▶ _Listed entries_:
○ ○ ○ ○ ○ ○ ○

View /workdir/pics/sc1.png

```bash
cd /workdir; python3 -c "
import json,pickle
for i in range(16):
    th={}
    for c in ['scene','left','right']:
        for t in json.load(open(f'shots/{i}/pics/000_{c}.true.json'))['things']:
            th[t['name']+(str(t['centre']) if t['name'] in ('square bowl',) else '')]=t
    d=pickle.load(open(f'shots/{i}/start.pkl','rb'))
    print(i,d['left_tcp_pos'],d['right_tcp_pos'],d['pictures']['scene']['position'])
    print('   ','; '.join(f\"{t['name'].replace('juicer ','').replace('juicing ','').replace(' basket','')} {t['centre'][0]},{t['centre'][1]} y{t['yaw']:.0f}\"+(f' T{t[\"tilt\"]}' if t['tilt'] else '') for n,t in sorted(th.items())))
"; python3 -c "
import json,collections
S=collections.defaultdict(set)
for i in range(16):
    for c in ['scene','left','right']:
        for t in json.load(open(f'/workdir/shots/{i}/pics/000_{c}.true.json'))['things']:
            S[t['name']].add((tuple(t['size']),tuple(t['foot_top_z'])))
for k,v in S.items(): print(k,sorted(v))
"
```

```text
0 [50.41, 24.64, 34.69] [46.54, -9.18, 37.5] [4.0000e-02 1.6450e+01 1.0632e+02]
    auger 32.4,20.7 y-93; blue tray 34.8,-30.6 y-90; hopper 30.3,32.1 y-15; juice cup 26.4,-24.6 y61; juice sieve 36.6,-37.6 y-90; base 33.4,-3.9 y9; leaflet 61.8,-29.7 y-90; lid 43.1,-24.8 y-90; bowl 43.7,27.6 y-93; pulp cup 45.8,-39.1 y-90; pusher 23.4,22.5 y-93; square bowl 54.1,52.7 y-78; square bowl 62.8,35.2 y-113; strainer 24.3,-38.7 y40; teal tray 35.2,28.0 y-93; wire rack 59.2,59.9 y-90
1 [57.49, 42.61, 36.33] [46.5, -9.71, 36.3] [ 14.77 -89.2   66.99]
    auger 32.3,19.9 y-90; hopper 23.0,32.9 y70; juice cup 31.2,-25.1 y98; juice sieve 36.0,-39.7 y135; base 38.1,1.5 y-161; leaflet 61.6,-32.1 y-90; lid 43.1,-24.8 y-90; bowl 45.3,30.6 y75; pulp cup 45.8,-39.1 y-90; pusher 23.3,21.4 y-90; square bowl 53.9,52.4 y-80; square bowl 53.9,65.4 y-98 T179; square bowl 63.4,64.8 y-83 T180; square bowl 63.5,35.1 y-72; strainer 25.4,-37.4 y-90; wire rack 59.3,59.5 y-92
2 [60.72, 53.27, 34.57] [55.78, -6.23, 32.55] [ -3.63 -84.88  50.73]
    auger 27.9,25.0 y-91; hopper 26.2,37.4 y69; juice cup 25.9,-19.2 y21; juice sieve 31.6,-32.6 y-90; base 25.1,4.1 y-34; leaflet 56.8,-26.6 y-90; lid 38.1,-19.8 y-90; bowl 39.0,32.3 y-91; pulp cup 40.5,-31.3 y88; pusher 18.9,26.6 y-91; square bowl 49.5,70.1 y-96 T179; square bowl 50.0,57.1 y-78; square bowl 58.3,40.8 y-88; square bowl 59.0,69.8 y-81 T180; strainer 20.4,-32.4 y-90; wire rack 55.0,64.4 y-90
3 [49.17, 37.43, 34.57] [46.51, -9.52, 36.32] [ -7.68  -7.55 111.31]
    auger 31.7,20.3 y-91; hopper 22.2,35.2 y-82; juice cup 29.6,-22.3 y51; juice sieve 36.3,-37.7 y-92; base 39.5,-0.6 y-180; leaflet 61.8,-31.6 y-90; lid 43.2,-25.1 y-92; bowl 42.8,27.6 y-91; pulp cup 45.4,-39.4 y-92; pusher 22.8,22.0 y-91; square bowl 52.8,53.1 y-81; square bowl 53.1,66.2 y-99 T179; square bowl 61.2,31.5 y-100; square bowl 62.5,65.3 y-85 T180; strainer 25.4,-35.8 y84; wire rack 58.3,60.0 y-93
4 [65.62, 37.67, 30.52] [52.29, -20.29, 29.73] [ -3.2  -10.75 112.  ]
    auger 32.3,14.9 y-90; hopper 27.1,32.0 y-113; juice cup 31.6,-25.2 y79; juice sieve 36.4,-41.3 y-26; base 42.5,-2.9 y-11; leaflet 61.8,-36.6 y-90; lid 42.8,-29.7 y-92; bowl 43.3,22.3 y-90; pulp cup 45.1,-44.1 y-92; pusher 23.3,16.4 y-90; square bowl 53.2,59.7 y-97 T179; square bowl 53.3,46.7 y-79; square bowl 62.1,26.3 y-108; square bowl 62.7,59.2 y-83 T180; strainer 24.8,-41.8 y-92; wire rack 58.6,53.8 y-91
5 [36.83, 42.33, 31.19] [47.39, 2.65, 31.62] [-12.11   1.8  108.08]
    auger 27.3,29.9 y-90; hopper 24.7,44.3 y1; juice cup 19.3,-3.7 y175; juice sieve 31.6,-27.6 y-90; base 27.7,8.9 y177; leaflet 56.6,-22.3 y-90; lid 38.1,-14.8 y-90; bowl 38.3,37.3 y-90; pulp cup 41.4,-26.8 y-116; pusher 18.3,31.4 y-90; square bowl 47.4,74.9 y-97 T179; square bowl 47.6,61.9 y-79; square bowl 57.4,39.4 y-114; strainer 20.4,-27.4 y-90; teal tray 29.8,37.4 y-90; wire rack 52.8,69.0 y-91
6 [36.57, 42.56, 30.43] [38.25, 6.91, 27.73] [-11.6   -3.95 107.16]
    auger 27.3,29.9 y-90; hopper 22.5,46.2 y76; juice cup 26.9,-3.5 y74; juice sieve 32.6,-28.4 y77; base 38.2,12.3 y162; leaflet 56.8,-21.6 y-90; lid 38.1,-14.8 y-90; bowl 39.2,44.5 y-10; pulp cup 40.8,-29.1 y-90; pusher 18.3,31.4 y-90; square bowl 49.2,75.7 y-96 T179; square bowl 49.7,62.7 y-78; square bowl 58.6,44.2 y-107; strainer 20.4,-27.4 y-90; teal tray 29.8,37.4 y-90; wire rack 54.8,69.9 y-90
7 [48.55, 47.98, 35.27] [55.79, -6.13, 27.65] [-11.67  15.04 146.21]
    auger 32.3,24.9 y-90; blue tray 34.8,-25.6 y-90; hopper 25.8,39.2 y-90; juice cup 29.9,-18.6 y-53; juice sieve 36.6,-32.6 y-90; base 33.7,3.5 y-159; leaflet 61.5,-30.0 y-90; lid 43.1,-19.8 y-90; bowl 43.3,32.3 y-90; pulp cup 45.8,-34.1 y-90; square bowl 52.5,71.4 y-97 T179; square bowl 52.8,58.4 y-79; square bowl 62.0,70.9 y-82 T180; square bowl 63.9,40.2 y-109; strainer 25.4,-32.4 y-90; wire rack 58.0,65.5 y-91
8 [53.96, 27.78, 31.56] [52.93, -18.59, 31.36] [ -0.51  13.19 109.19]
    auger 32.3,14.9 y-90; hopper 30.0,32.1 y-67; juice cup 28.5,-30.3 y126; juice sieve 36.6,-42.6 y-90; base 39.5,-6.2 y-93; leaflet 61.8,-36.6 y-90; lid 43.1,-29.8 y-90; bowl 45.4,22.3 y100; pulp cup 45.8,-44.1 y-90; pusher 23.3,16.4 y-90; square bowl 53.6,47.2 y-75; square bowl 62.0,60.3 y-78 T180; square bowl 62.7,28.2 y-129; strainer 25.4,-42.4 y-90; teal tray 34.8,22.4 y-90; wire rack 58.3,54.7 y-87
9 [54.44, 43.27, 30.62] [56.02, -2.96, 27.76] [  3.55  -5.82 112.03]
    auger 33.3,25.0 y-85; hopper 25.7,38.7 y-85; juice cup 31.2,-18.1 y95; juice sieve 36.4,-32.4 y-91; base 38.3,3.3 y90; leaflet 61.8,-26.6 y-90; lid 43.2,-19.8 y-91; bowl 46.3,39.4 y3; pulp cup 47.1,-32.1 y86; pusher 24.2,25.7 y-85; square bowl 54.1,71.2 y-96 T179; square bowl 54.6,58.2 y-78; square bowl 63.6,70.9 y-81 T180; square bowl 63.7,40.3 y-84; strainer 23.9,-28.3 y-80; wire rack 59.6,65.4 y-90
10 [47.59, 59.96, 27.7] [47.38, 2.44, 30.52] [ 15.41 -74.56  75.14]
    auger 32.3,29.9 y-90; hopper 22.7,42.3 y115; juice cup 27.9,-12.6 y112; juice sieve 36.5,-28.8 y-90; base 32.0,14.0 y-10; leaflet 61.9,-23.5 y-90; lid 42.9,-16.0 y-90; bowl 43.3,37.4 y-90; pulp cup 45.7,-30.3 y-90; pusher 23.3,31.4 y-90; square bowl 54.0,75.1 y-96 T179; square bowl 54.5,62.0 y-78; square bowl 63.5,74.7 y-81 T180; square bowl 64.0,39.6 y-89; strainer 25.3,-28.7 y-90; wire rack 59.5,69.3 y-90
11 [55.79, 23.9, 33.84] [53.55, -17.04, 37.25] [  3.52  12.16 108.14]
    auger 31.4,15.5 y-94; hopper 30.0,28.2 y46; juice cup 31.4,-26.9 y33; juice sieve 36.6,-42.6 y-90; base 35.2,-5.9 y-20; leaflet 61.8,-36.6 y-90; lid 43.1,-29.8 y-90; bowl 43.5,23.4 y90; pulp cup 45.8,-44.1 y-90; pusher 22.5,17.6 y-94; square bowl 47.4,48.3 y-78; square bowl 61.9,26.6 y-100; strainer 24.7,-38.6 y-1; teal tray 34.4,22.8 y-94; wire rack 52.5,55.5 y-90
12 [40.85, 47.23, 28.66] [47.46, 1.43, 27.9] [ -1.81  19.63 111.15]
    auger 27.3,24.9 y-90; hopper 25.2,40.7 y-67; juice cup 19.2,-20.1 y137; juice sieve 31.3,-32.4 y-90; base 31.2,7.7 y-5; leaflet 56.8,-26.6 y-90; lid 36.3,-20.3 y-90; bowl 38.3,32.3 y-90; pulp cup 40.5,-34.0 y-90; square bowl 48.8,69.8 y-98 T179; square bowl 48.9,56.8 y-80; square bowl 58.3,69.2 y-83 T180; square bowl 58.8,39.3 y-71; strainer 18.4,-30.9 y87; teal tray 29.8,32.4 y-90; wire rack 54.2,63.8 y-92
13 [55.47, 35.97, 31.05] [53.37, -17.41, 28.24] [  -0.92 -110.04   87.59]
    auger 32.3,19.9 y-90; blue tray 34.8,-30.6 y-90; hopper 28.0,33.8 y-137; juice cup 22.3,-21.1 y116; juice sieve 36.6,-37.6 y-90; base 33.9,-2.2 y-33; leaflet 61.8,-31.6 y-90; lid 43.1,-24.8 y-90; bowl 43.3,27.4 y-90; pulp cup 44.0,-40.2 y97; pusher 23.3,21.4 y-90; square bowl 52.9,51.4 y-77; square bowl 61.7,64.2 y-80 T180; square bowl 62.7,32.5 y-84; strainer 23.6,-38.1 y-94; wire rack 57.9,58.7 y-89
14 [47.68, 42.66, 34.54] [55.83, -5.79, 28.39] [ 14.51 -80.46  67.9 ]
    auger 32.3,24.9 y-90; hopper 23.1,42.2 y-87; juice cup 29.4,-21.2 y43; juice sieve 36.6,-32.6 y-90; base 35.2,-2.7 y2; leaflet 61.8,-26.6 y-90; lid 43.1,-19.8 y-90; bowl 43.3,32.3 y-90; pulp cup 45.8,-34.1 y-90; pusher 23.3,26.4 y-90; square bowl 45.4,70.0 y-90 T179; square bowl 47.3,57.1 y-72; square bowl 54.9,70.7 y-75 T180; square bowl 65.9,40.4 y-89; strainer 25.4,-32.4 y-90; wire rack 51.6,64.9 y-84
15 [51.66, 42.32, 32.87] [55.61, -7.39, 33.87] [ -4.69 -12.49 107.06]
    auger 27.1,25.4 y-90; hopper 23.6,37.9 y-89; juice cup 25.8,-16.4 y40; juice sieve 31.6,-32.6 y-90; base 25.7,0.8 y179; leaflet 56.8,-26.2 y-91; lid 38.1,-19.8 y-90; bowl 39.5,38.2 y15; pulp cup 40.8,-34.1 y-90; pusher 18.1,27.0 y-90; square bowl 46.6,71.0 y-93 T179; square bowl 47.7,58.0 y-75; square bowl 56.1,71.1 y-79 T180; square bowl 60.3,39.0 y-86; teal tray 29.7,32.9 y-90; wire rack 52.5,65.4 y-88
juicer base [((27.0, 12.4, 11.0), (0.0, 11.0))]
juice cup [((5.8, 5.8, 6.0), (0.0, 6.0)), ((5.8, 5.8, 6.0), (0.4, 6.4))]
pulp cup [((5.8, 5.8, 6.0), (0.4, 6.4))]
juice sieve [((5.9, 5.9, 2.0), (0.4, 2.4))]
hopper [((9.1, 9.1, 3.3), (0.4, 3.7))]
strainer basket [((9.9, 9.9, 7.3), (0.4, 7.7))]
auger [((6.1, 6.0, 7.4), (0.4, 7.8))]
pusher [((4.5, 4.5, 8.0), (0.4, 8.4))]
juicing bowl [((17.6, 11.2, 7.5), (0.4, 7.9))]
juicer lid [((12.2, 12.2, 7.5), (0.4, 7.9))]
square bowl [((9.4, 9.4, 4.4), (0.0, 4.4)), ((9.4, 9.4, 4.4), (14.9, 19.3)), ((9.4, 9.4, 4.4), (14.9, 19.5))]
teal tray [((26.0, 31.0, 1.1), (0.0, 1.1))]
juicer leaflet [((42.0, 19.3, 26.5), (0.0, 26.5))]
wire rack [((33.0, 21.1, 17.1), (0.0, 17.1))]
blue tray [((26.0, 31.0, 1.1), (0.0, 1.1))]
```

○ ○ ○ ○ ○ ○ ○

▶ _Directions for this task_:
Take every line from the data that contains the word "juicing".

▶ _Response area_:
    print('   ','; '.join(f\"{t['name'].replace('juicer ','').replace('juicing ','').replace(' basket','')} {t['centre'][0]},{t['centre'][1]} y{t['yaw']:.0f}\"+(f' T{t[\"tilt\"]}' if t['tilt'] else '') for n,t in sorted(th.items())))
juicing bowl [((17.6, 11.2, 7.5), (0.4, 7.9))]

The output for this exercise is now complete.